Abstract
The identity "relation" is misconceived since the syntax of "=" is misconceived as a relative term. Actually, "=" is syncategorematic; it forms (true) sentences with a nonpredicative syntax from pairs of (coreferring) flanking names, much as "&" forms (true) conjunctive sentences from pairs of (true) flanking sentences. In the conaming structure, nothing is predicated of the subject, other than, implicitly, its being so conamed. An identity sentence has both an objectual reading as a necessity about what is named, and also a metalinguistic reading as a contingency about the names. Either way the claim about the subject referent has no extralinguistic content. The necessity of alteridentity
(non-self-identity) statements is "lexical", due to contingencies of the names' reference, much like the necessity of analytic statements, due to contingencies of the predicates' sense, and unlike the necessity of logical truths (e.g., self-identities) whose truth is secured by syntax alone.
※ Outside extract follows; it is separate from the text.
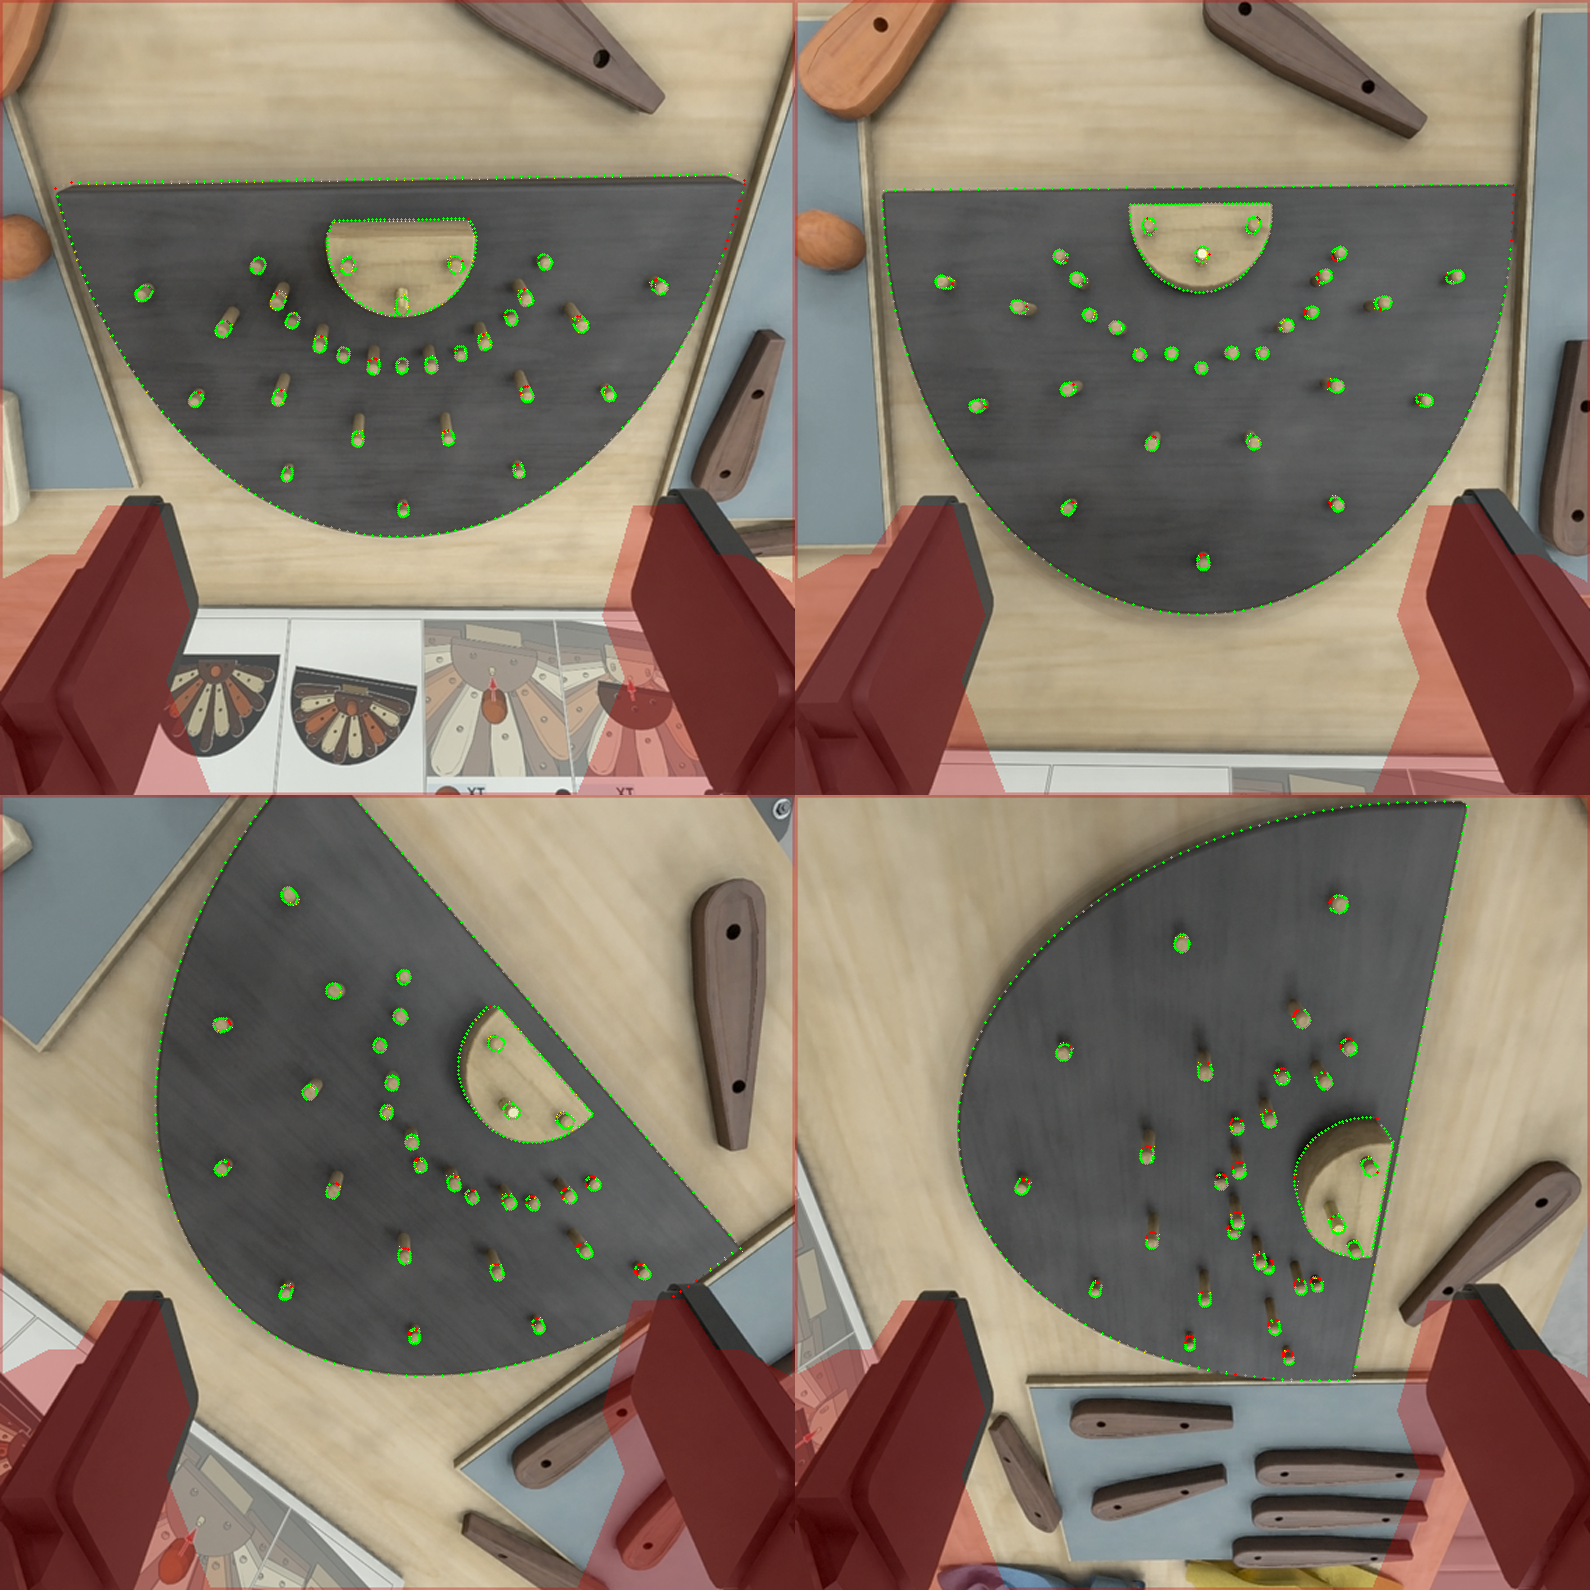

Both alter-identity and analytic sentences are readable as objectual necessities and metalinguistic contingencies. Epistemically, alter-identity statements are not essentially unlike analyticities.
"Greece is Hellas"/"g=h" and "Greeks are Hellenes"/"(x)(Gx<=>Hx)" are equally (un)informative; so too for "Azure is cobalt"/"a=c" and "Everything azure is cobalt"/"(x)(Ax<=>Cx)". The real epistemic contrast is between proper names (terms without predicative sense) and terms with a predicative sense (names and predicates of properties). Proper names refer to concrete objects, property names refer to abstract objects. That contrast is metaphysical and thus epistemic.